While one could argue that stereotypical symbols of an ‘oriental city’ crept into the panoramic descriptions of cities along the eastern and southern coasts of the Mediterranean, the isolation of the tourist from the lived experiences of these cities, at least while he or she was on the deck of a yacht or a steamer, tempered the narrative. From the deck of a sea-going vessel, the tourist did not have to negotiate the streets of a foreign city, experience its sounds and smells, or interact with the local populations and their different cultural norms. While from a boat the urban environments became devoid of people, of all their noises and scents, the architecture and the landscapes the cities occupied became increasingly important. This attention to setting is one of the ways that set apart how the built environment was mediated in the guidebooks to the Mediterranean. With such strategic inclusions and exclusions, touristic encounters with the picturesque vistas of the cities of the Mediterranean merged into one extended panorama. This extended panorama was part of an emerging geographical imagination, or of an imagined geography, because the Mediterranean coexisted with other geographic imaginations such as the ‘orient’ (Peckham 1999; Gregory 1994; Said 1978).
While ways of seeing panoramically or visiting certain parts of the Mediterranean were not new —and indeed, many had written about their experiences along the shores of the Mediterranean, the appeal of guidebooks among large swaths of middle-class tourists made the panoramic gathering together of the Mediterranean in these guidebooks significant. In this imagined Mediterranean, cities and architecture, both new and old, became agents of a transformation in perception.
Conclusion
The unprecedented surge in mobility during the 19th century, spurred by remarkable advancements in transportation technologies, gave birth to the remarkable phenomenon of tourism. Accompanying this transformative shift were the burgeoning tourist industries and, notably, the proliferation of guidebooks that curated the tourist experience of diverse destinations. By examining two influential tourist guides published by arguably the most popular purveyors of touristic literature in the late 19th and early 20th centuries, Murray and Baedeker, this article explored how the Mediterranean, with its diverse landscapes, urbanscapes, and cultural and political variety, was depicted, choreographed, and experienced.

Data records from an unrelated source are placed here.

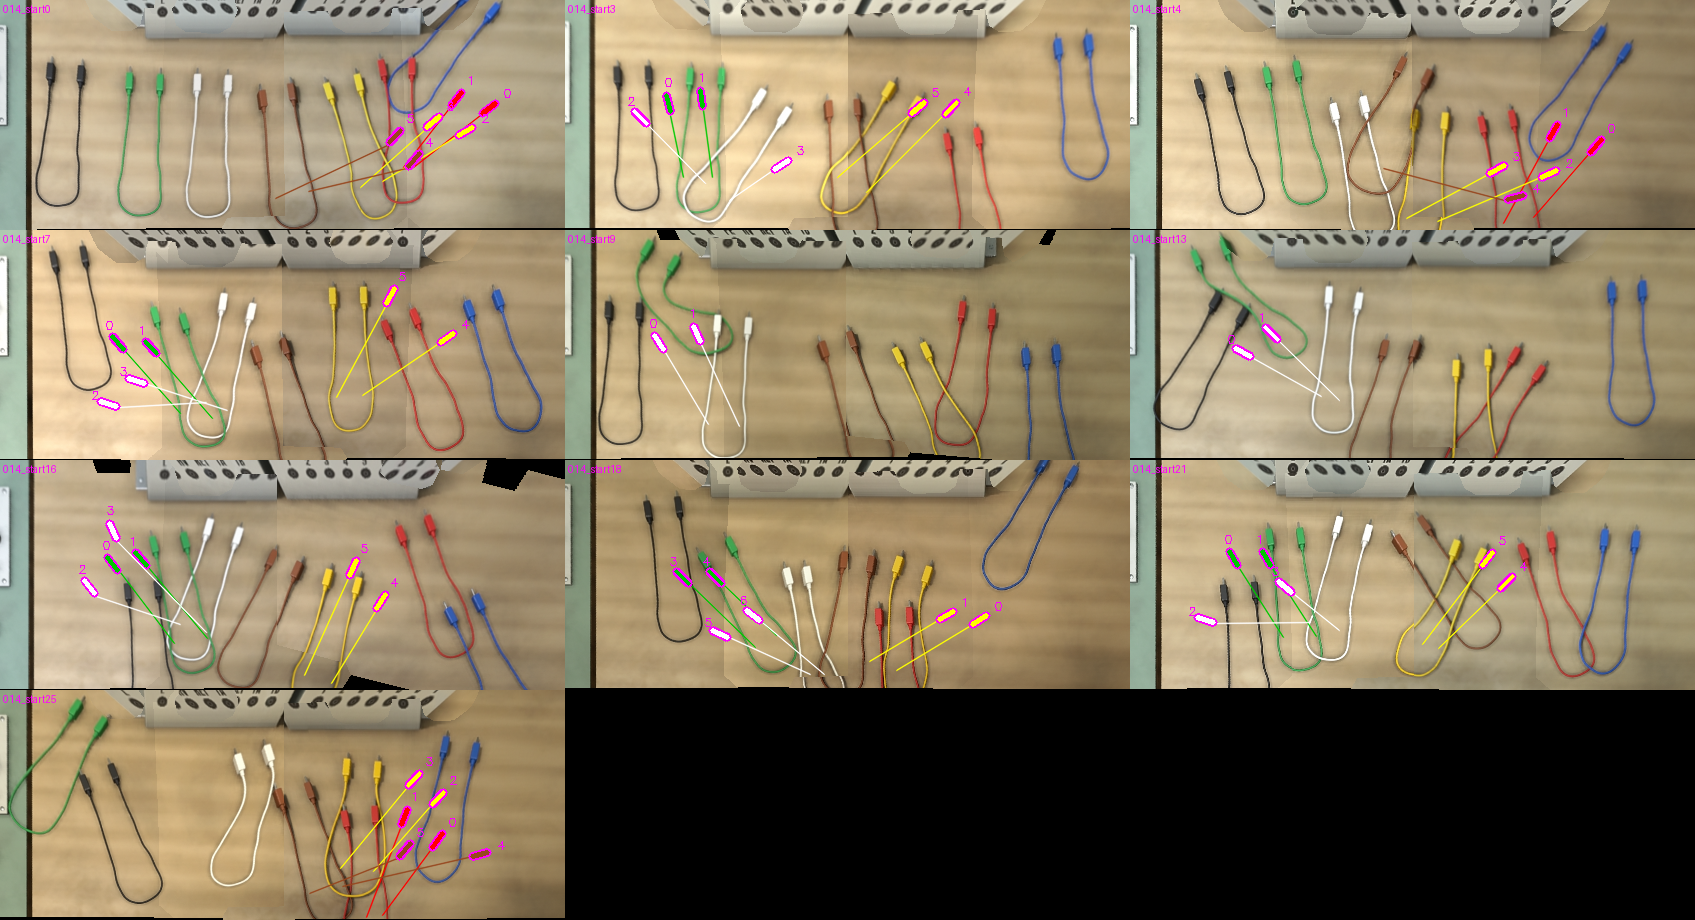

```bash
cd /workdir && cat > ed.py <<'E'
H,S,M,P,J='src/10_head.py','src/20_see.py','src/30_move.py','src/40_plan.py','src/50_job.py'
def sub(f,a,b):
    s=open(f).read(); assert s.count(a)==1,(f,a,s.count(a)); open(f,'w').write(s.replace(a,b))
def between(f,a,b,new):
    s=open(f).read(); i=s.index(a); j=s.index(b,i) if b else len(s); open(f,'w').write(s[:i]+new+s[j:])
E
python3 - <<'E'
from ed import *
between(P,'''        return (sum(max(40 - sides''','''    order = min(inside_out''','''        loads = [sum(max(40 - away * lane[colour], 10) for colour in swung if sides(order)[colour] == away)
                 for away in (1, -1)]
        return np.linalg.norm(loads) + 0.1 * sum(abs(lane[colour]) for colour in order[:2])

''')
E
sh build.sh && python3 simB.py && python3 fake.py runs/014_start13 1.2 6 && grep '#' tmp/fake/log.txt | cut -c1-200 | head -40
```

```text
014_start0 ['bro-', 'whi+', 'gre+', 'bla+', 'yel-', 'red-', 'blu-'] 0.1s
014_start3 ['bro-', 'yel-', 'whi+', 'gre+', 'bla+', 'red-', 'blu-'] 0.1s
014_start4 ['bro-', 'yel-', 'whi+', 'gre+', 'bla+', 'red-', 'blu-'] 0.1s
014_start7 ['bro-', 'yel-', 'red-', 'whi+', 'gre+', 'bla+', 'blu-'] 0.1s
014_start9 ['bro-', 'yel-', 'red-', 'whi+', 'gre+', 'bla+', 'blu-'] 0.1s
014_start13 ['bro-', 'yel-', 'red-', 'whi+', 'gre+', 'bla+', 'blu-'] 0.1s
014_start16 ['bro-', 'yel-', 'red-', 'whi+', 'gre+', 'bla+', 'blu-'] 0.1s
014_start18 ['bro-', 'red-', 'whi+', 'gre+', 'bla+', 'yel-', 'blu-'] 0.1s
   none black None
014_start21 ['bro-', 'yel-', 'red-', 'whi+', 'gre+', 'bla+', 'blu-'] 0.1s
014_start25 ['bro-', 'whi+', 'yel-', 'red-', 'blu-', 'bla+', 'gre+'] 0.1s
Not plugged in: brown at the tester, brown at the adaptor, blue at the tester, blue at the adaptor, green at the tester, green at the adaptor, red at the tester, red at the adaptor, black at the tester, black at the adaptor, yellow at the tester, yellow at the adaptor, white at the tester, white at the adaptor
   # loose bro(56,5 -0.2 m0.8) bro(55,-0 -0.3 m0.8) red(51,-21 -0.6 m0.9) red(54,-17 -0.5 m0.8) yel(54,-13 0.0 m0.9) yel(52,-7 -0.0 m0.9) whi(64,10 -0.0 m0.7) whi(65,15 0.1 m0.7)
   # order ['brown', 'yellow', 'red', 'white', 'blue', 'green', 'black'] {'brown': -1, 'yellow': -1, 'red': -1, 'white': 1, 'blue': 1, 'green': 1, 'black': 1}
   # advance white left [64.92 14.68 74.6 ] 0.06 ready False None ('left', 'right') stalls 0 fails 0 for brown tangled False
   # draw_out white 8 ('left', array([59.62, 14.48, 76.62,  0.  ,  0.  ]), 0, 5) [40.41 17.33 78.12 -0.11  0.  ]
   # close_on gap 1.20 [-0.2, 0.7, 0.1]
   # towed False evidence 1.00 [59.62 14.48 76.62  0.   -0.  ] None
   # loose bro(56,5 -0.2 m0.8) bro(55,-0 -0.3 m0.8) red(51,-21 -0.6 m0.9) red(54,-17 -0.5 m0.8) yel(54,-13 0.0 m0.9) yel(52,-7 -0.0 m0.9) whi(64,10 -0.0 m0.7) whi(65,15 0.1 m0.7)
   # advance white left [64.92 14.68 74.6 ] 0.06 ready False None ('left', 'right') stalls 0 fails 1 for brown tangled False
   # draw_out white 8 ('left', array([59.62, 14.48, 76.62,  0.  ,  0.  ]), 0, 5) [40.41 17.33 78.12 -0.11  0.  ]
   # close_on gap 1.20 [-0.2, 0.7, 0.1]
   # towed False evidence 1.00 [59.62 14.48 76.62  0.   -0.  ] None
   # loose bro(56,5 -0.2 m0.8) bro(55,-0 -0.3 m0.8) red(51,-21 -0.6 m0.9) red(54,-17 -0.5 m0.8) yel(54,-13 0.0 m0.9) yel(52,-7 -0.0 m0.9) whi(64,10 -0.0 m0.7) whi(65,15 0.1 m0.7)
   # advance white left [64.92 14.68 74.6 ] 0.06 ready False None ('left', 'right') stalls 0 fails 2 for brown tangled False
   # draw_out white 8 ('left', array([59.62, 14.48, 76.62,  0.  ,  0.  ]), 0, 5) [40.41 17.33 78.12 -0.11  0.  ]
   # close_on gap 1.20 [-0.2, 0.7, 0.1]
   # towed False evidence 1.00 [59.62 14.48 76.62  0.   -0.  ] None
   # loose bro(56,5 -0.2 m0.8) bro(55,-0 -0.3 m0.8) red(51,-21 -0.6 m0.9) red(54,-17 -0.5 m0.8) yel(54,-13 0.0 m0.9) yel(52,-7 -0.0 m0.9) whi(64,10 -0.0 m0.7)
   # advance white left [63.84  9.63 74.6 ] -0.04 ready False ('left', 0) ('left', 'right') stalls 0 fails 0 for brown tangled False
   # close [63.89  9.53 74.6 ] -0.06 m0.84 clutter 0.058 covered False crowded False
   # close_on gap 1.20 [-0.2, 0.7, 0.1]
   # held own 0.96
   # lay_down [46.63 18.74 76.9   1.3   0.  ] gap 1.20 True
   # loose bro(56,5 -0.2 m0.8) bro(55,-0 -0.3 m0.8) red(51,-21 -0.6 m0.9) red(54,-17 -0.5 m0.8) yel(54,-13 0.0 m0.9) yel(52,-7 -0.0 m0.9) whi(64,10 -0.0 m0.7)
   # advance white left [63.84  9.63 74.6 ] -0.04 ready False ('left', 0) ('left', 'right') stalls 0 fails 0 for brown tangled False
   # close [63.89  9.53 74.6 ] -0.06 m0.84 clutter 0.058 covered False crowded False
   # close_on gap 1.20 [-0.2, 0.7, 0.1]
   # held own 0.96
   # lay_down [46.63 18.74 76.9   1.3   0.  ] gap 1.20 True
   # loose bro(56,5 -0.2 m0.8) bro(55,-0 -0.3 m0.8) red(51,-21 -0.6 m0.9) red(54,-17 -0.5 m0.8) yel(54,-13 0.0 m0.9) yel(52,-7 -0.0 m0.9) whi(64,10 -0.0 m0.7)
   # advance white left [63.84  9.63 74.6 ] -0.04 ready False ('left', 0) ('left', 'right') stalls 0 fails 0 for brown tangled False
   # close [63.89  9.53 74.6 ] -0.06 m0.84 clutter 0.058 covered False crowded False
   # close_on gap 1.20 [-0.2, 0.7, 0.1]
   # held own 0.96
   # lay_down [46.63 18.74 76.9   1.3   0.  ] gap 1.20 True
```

Guidebooks to the Mediterranean played a crucial role in shaping a distinct perspective of the Mediterranean, one that prioritized observing the region from the vantage point of the sea and at a distance. By presenting the Mediterranean as a series of unfolding panoramic vistas experienced from afar, these guides merged the various landscapes and urbanscapes of the Mediterranean into a cohesive whole. While panoramic vision predates the advent of modern tourist guidebooks, the widespread popularity and influence of these guides allowed them to contribute to framing the Mediterranean as a conceptual unity and to the formation of a geographical imagination of the Mediterranean.
Competing Interests
The author has no competing interests to declare.
Author’s Note
This research was partially supported by a grant from the Research Grants Council of the Hong Kong Special Administrative Region (ECS22606121) as well as the Research Committee of the Hong Kong Baptist University.